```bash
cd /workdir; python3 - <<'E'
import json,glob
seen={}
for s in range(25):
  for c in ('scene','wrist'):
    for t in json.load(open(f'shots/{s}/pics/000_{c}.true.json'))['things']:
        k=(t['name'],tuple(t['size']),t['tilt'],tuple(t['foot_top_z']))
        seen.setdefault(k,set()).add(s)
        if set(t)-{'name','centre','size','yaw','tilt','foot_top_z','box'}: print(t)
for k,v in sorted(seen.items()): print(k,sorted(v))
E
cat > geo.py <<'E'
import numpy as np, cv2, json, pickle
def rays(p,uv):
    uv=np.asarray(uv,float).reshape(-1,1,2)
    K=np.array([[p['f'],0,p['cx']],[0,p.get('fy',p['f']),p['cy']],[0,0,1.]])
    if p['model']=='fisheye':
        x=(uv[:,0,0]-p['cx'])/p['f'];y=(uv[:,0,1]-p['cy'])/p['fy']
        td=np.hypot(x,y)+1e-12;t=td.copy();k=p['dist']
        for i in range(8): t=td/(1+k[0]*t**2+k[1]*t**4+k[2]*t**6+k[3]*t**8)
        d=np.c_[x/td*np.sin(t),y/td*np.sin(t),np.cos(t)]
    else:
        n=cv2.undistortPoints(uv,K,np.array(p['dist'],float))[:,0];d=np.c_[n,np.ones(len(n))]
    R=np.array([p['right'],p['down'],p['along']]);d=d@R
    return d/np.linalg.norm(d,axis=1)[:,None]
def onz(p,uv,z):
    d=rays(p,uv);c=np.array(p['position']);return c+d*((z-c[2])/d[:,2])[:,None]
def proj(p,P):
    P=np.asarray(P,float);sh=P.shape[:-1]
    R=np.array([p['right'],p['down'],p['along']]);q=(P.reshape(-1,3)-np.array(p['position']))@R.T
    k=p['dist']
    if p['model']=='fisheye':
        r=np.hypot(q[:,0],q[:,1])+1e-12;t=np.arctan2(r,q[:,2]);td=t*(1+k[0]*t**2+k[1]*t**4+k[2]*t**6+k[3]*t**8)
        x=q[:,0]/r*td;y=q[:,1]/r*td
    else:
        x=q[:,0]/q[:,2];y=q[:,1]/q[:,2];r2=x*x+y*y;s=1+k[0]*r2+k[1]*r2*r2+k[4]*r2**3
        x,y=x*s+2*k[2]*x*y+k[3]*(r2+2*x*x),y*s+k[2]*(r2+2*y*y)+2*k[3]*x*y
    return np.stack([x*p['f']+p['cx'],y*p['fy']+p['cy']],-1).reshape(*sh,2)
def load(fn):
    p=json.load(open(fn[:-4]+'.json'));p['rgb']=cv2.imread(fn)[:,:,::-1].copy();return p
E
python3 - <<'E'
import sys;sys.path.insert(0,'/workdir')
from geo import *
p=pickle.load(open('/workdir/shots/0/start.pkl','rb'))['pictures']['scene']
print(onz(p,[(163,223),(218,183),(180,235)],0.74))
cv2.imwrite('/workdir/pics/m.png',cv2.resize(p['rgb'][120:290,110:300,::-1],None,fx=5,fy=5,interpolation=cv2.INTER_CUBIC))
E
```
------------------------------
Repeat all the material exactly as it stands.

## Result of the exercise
```bash
cd /workdir; python3 - <<'E'
import json,glob
seen={}
for s in range(25):
  for c in ('scene','wrist'):
    for t in json.load(open(f'shots/{s}/pics/000_{c}.true.json'))['things']:
        k=(t['name'],tuple(t['size']),t['tilt'],tuple(t['foot_top_z']))
        seen.setdefault(k,set()).add(s)
        if set(t)-{'name','centre','size','yaw','tilt','foot_top_z','box'}: print(t)
for k,v in sorted(seen.items()): print(k,sorted(v))
E
cat > geo.py <<'E'
import numpy as np, cv2, json, pickle
def rays(p,uv):
    uv=np.asarray(uv,float).reshape(-1,1,2)
    K=np.array([[p['f'],0,p['cx']],[0,p.get('fy',p['f']),p['cy']],[0,0,1.]])
    if p['model']=='fisheye':
        x=(uv[:,0,0]-p['cx'])/p['f'];y=(uv[:,0,1]-p['cy'])/p['fy']
        td=np.hypot(x,y)+1e-12;t=td.copy();k=p['dist']
        for i in range(8): t=td/(1+k[0]*t**2+k[1]*t**4+k[2]*t**6+k[3]*t**8)
        d=np.c_[x/td*np.sin(t),y/td*np.sin(t),np.cos(t)]
    else:
        n=cv2.undistortPoints(uv,K,np.array(p['dist'],float))[:,0];d=np.c_[n,np.ones(len(n))]
    R=np.array([p['right'],p['down'],p['along']]);d=d@R
    return d/np.linalg.norm(d,axis=1)[:,None]
def onz(p,uv,z):
    d=rays(p,uv);c=np.array(p['position']);return c+d*((z-c[2])/d[:,2])[:,None]
def proj(p,P):
    P=np.asarray(P,float);sh=P.shape[:-1]
    R=np.array([p['right'],p['down'],p['along']]);q=(P.reshape(-1,3)-np.array(p['position']))@R.T
    k=p['dist']
    if p['model']=='fisheye':
        r=np.hypot(q[:,0],q[:,1])+1e-12;t=np.arctan2(r,q[:,2]);td=t*(1+k[0]*t**2+k[1]*t**4+k[2]*t**6+k[3]*t**8)
        x=q[:,0]/r*td;y=q[:,1]/r*td
    else:
        x=q[:,0]/q[:,2];y=q[:,1]/q[:,2];r2=x*x+y*y;s=1+k[0]*r2+k[1]*r2*r2+k[4]*r2**3
        x,y=x*s+2*k[2]*x*y+k[3]*(r2+2*x*x),y*s+k[2]*(r2+2*y*y)+2*k[3]*x*y
    return np.stack([x*p['f']+p['cx'],y*p['fy']+p['cy']],-1).reshape(*sh,2)
def load(fn):
    p=json.load(open(fn[:-4]+'.json'));p['rgb']=cv2.imread(fn)[:,:,::-1].copy();return p
E
python3 - <<'E'
import sys;sys.path.insert(0,'/workdir')
from geo import *
p=pickle.load(open('/workdir/shots/0/start.pkl','rb'))['pictures']['scene']
print(onz(p,[(163,223),(218,183),(180,235)],0.74))
cv2.imwrite('/workdir/pics/m.png',cv2.resize(p['rgb'][120:290,110:300,::-1],None,fx=5,fy=5,interpolation=cv2.INTER_CUBIC))
E
```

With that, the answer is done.